ELI Implementation status in 2026:

The European Legislation Identifier (ELI) ontology is a vocabulary for representing metadata about national and European Union (EU) legislation. It is designed to provide a standardized way to identify and describe the context and content of national or EU legislation, including its purpose, scope, relationships with other legislations and legal basis. This will guarantee easier identification, access, exchange and reuse of legislation for public authorities, professional users, academics and citizens. ELI paves the way for knowledge graphs, based on semantic web standards, of legal gazettes and official journals.

== History ==

The European Legislation Identifier (ELI) originated in 2010, when the concept was discussed at the European Forum of Official Gazettes held in Rome. From its inception, the initiative was supported by the Publications Office of the European Union, with the objective of improving the accessibility, interoperability and standardisation of legal information across Europe.

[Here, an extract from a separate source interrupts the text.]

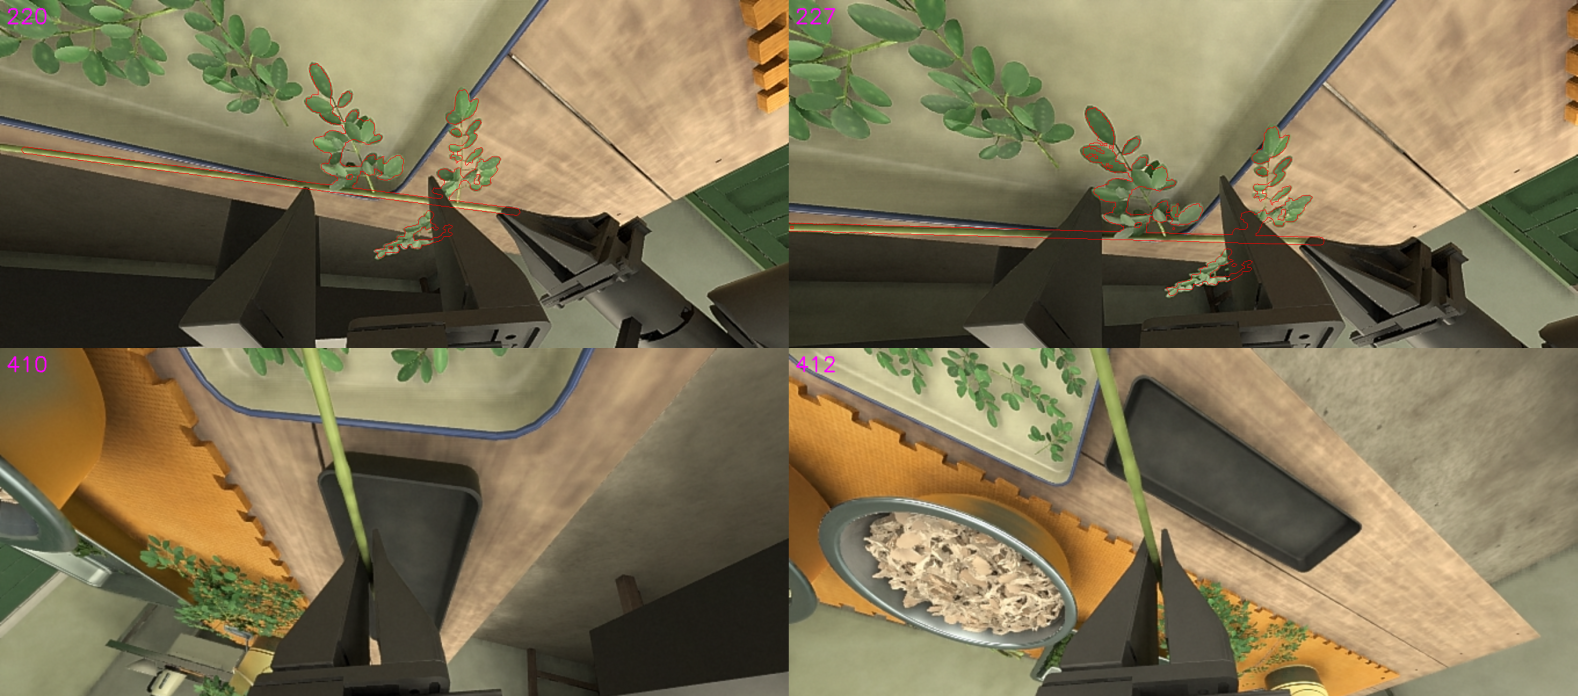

Between 2010 and 2012, a working group was established within the Forum of National Gazettes (EFOG) to further develop the technical and organisational foundations of ELI and to assess its potential adoption by national legal publishers.

In October 2012, the Council of the European Union adopted conclusions inviting the introduction of the European Legislation Identifier, encouraging Member States and EU institutions to implement a common identification system for legislation. In December 2012, an ELI Task Force was established with the support of the Council Working Party on e‑Law to coordinate implementation and governance activities at European level.

In 2014, the first version of the ELI Ontology (version 1.0) was released, providing a formal semantic model to describe legislative resources and their relationships in a machine‑readable format.

Further political endorsement was expressed in the Council conclusions of 6 November 2017, which reaffirmed support for ELI and encouraged its continued implementation and use across Member States and EU institutions.

In 2020, the ELI‑DL (Draft Legislation) standard was published, extending the ELI framework to legislative drafting processes.

In 2024, several updated specifications were released, including the latest ELI Ontology (version 1.5), the ELI Impact Ontology (version 1.0), and the ELI DL Ontology (version 3.0), further expanding the scope and technical maturity of the ELI ecosystem.

== Community ==

=== European Legislation Identifier Task Force (ELI TF) ===
The Task Force "European Legislation Identifier", short "ELI TF", is the body created by the eLaw/eLaw Working Party of the Council of the European Union to define ELI-related specifications and to ensure their future evolution

The Task Force comprises representatives of Albania, Austria, Belgium, Croatia, Denmark, Finland, France, Hungary, Ireland, Italy, Luxembourg (chair), Malta, Norway, Poland, Portugal, Serbia, Slovenia, Spain, Switzerland, the United Kingdom and the EU Publications Office.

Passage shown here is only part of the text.